Menschliche pluripotente Stammzellen, die als 3D-Aggregate in einer Zellkulturschale mit Nährflüssigkeit kultiviert werden, haben die Fähigkeit, sich selbst zu organisieren und sich zu sogenannten Gehirn-Organoiden zu entwickeln. Unter dem Mikroskop zeigen diese Gehirn-Organoide Strukturen, welche dem Gehirn in seiner Entstehungsphase sehr ähneln, weshalb Gehirn-Organoide ein attraktives neues Modellsystem darstellen, um die Entwicklung und Entwicklungsstörungen des menschlichen Gehirns zu untersuchen.
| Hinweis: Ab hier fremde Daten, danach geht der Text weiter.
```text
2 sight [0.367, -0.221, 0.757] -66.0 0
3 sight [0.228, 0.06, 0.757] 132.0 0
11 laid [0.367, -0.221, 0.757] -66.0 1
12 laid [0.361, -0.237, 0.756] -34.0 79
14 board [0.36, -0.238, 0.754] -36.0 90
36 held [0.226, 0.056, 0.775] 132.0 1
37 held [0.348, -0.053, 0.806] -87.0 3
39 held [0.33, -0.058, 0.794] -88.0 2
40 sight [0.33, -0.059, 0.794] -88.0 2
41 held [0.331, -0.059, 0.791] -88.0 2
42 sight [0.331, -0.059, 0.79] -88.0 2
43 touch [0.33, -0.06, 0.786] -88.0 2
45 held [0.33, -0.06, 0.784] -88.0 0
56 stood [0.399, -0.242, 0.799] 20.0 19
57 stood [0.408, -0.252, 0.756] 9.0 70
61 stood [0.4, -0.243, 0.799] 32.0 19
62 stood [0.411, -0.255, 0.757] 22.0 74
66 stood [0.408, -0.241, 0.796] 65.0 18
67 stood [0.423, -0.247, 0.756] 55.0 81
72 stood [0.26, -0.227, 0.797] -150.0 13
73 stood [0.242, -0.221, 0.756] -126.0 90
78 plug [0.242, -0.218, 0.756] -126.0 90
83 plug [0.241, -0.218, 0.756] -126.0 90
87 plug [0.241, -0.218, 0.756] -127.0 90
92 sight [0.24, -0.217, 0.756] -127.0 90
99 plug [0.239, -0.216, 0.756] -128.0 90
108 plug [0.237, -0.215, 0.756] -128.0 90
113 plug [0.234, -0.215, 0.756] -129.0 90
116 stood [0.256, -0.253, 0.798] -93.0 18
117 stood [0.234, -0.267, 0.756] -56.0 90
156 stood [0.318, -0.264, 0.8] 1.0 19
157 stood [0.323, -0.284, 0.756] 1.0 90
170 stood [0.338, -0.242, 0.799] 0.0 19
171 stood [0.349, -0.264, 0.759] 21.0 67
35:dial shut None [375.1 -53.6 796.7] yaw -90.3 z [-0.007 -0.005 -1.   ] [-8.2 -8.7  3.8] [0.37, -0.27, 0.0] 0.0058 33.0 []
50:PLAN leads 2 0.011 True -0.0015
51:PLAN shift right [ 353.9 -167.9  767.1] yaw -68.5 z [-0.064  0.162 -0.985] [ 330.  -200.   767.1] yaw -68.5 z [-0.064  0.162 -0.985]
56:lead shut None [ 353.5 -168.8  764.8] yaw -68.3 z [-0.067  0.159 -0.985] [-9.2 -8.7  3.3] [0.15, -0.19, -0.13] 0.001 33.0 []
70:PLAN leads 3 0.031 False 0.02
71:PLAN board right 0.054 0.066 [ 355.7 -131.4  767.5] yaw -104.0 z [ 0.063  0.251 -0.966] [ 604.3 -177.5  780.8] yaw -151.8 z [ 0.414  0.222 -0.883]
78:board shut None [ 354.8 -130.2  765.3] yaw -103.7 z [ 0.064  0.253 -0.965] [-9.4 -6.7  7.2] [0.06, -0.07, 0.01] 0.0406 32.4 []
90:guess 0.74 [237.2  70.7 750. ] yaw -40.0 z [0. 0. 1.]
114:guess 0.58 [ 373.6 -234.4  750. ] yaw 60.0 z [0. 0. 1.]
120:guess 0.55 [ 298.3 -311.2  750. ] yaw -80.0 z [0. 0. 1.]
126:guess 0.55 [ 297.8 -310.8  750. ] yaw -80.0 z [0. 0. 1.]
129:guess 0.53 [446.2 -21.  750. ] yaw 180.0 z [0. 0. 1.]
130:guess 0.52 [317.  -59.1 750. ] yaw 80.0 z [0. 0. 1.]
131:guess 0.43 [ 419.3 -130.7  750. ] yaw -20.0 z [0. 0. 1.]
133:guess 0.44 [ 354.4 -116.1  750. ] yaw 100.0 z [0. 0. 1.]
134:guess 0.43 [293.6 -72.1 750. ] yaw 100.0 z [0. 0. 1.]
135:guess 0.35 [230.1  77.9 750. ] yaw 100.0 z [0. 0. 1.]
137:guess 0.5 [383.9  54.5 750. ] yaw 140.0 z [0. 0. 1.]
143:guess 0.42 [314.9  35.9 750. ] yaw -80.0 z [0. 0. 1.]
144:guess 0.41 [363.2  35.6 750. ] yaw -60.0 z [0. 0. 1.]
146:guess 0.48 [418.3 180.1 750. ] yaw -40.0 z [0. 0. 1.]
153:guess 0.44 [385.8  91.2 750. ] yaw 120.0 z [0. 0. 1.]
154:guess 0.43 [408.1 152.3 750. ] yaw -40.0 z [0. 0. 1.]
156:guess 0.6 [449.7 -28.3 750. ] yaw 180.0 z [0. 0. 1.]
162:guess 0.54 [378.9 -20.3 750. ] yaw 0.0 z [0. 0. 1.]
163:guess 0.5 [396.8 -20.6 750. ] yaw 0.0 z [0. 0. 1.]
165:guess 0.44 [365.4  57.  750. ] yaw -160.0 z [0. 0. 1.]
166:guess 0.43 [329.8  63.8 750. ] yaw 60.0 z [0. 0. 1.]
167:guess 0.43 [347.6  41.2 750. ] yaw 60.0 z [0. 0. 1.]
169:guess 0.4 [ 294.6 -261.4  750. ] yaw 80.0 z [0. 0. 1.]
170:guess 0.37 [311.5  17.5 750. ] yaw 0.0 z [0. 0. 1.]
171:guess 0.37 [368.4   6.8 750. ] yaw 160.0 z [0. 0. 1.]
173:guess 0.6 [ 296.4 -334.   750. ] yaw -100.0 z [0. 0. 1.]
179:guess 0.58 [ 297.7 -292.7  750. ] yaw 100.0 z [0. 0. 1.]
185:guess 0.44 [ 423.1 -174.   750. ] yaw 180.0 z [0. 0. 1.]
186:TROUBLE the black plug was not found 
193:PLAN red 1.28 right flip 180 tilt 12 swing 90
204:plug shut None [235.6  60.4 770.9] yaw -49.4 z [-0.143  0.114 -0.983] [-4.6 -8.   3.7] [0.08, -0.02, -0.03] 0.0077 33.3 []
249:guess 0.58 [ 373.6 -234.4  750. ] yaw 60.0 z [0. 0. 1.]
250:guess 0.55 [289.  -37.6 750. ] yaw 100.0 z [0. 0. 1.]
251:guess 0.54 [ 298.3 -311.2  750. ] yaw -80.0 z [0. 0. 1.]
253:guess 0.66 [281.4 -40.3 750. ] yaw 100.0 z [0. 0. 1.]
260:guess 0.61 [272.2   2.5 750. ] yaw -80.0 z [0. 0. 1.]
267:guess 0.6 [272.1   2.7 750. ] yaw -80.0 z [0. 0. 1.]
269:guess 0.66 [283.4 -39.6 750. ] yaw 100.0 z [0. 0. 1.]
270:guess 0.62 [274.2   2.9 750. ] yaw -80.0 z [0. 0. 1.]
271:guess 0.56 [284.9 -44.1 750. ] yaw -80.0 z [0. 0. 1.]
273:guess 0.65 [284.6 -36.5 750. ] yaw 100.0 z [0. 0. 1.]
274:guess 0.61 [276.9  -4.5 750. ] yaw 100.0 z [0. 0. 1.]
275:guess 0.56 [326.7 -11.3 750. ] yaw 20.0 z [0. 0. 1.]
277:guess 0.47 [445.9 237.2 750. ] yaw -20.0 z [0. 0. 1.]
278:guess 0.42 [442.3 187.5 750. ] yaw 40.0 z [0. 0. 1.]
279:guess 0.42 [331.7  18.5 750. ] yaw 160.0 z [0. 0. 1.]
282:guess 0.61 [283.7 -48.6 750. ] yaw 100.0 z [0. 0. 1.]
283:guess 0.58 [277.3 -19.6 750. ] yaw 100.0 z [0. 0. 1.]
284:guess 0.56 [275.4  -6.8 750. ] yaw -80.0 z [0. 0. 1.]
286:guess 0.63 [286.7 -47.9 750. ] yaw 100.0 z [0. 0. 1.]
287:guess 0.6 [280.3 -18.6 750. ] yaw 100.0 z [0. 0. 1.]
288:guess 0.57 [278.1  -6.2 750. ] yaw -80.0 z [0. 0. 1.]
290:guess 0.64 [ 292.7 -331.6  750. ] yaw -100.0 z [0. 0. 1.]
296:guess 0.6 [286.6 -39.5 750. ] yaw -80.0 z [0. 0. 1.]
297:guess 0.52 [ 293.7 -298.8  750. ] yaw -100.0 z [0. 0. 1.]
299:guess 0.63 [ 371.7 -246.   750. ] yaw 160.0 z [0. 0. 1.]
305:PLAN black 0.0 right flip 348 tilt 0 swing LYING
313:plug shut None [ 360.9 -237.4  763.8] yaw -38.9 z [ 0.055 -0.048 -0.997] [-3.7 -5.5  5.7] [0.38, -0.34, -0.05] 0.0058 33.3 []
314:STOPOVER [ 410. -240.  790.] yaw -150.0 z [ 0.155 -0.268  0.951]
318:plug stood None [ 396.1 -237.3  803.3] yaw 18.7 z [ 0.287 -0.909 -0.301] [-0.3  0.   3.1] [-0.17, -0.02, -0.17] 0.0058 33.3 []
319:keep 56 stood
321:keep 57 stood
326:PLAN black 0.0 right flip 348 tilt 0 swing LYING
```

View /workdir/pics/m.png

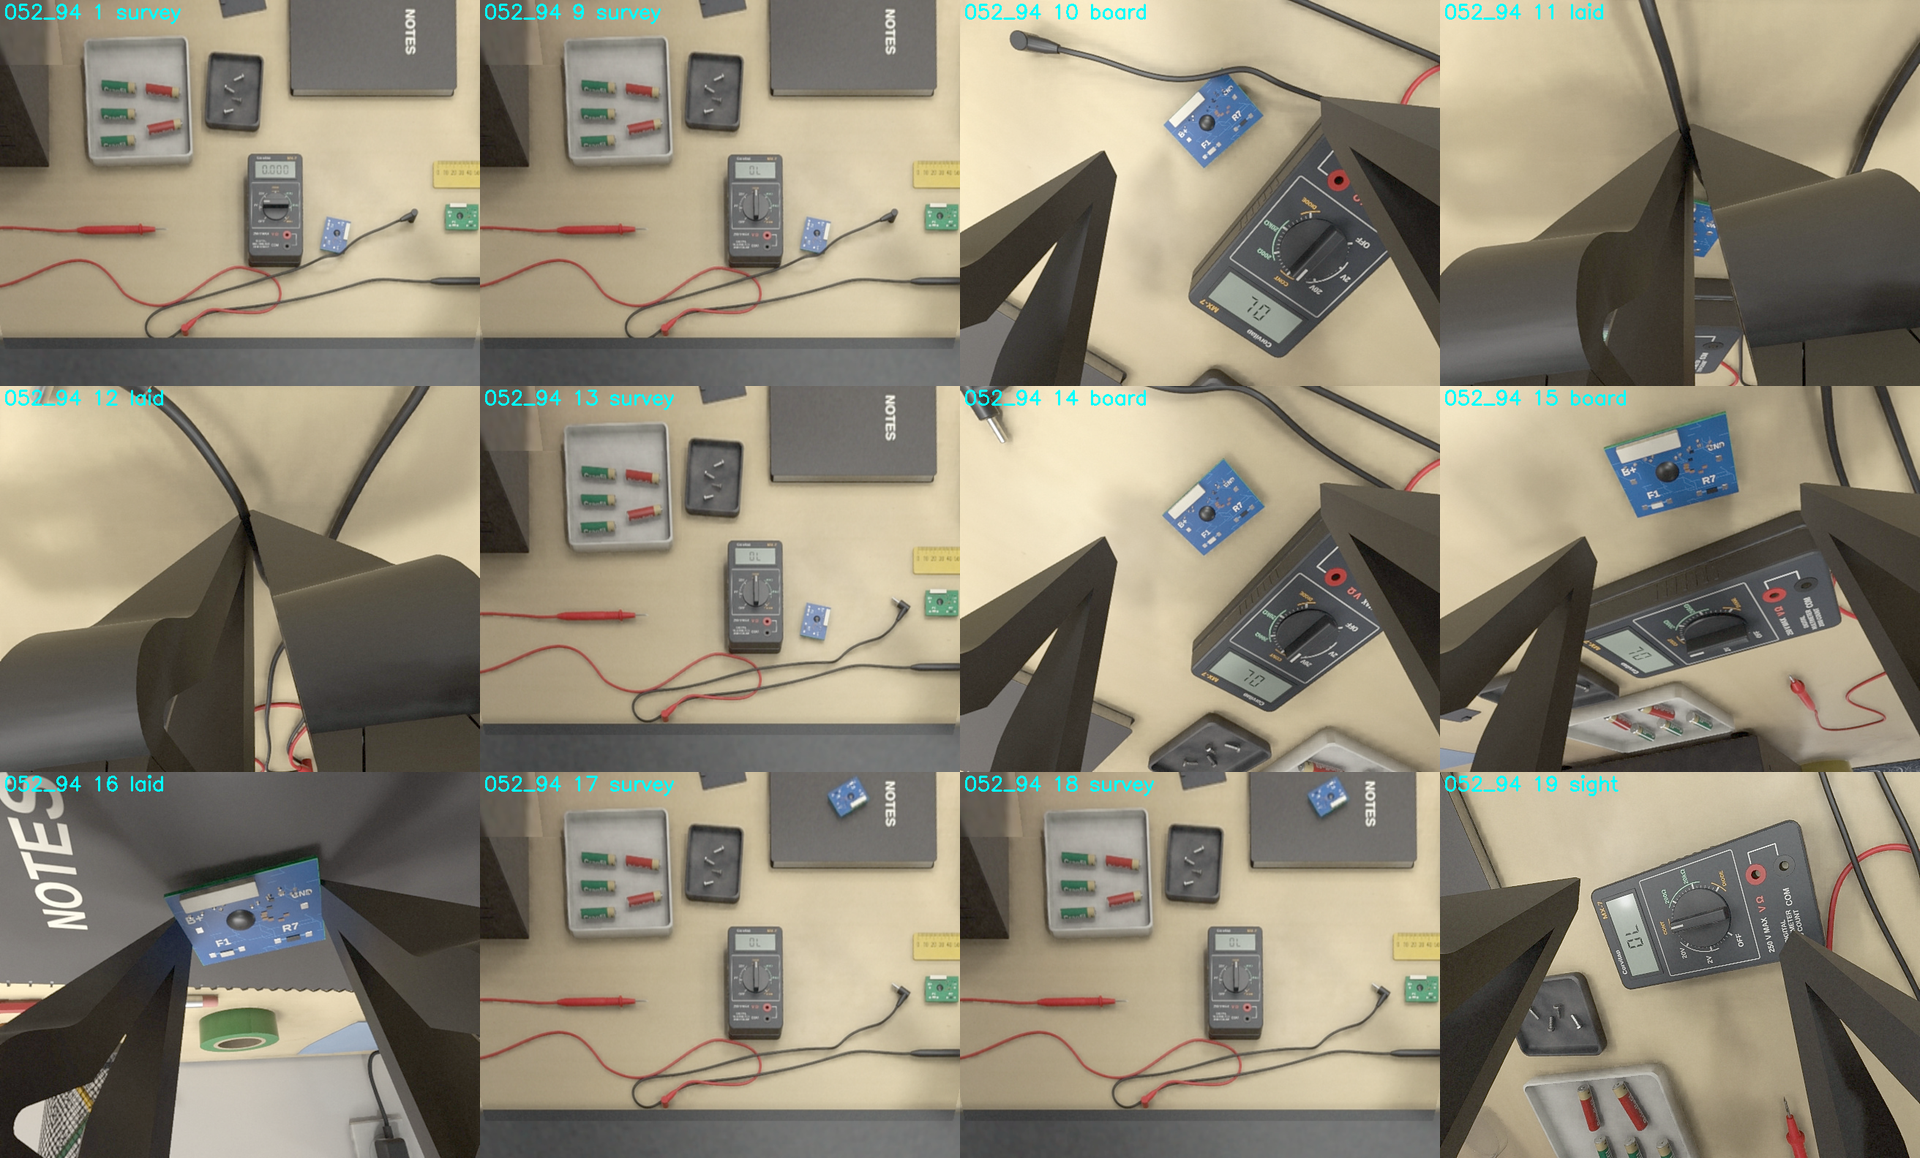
In einer aktuellen Studie des Hector Instituts für Translationale Hirnforschung (HITBR) am Zentralinstitut für Seelische Gesundheit (ZI) in Mannheim untersuchten ForscherInnen, wie Mutationen in einem einzelnen Gen (dem EML1-Gen) zu einer seltenen angeborenen Fehlbildung des Gehirns führen können. Von PatientInnen stammende oder genomeditierte Gehirn-Organoide, die in Petrischalen erzeugt wurden, zeigten Merkmale der menschlichen Erkrankung (beispielsweise falsch lokalisierte Vorläuferzellen und Neurone) und ermöglichten so die Identifizierung zugrunde liegender molekularer Mechanismen, die die Fehlbildung verursachen. Diese Studie wurde nun im Fachjournal EMBO Reports veröffentlicht.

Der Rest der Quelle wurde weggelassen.